Hochzeit aus Liebe? Was Paare sich wirklich von der Ehe versprechen

Ein Brautpaar sitzt nah beieinander, hält sich zärtlich an den Händen, die Braut trägt Schleier und ein Sträußchen Schleierkraut.
© Getty Images / JovanaT
"Bis dass der Tod euch scheidet": Warum heiraten eigentlich immer noch so viele Menschen und was macht die Ehe mit Paaren? Unser Experte erklärt.

Für viele Paare ist die Ehe bis heute von großer Bedeutung. Warum eigentlich?

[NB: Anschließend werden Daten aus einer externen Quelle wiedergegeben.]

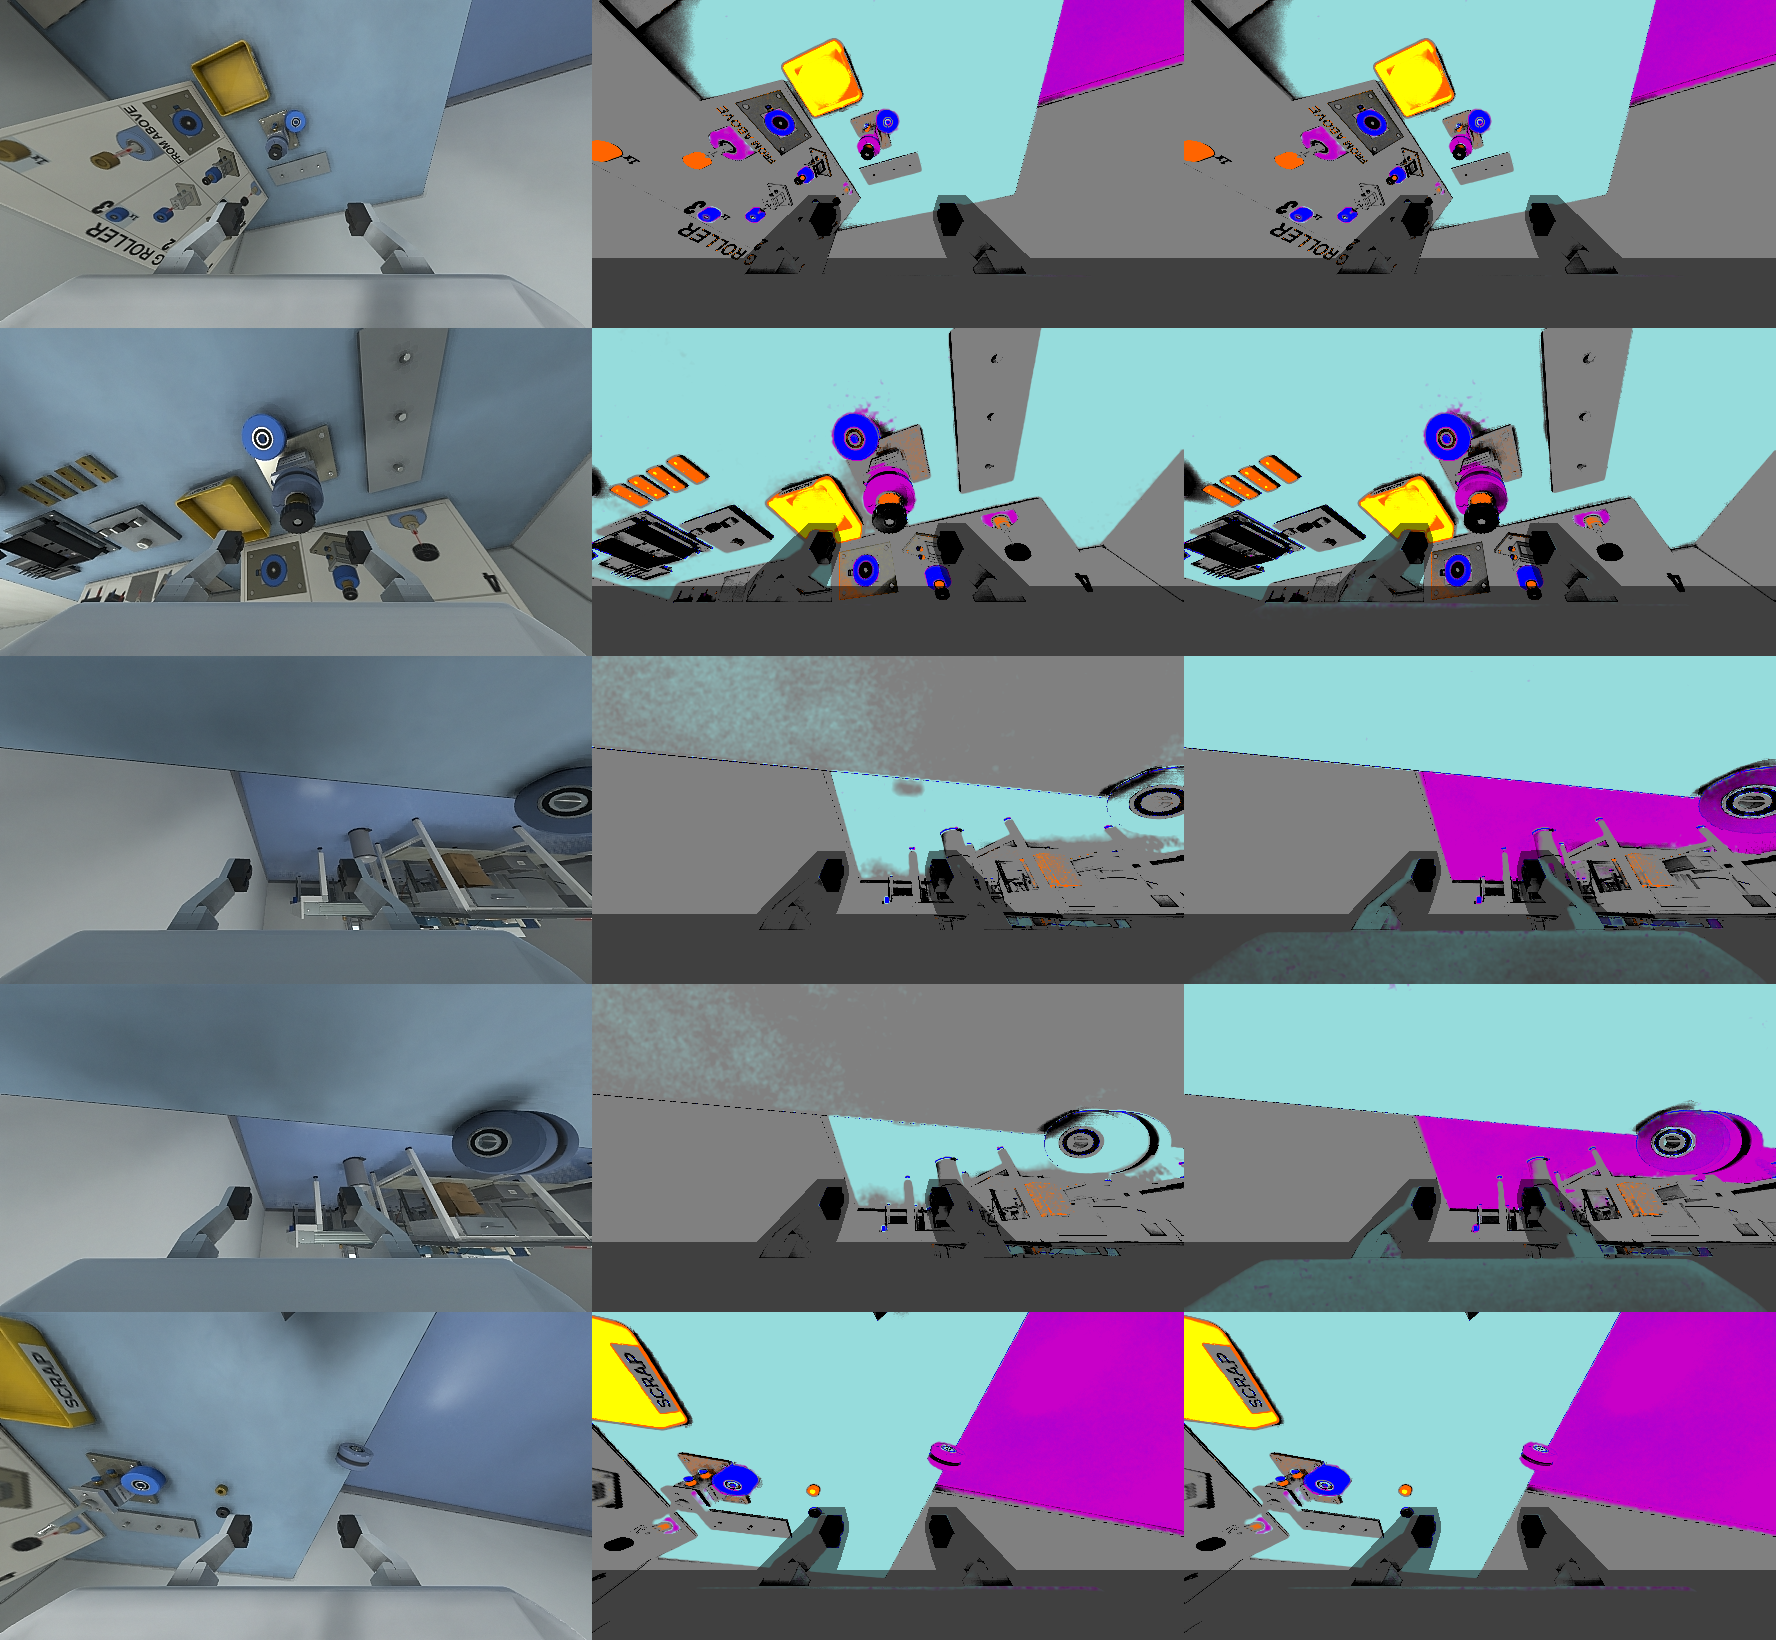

Was versprechen Menschen sich davon? Was ändert sich durch die Ehe – und was lässt sie lange halten? Was ein Experte dazu sagt.

Der Traum des "für immer", das Versprechen "in guten wie in schlechten Zeiten": Auf viele Paare übt eine Hochzeit mit allem, was dazugehört, eine geradezu magische Faszination aus. Laut Statistischem Bundesamt ist jede zweite erwachsene Person in Deutschland, also rund 35,0 Millionen Menschen, verheiratet. Warum das so ist, ob Beziehungen und Streitereien unter Paaren nach der Eheschließung anders werden und was in einer Ehe enorm hilft, verrät Paarberater Eric Hegmann von der Hamburger Modern Love School.

Ehevertrag: Vorsorge für die Liebe – So schützt ihr euch rechtlich und finanziell

Warum Paare heiraten wollen und was die Ehe mit ihnen macht

BILD der FRAU: Lieber Herr Hegmann, Paare wollen ja nach wie vor. unbedingt heiraten. Warum?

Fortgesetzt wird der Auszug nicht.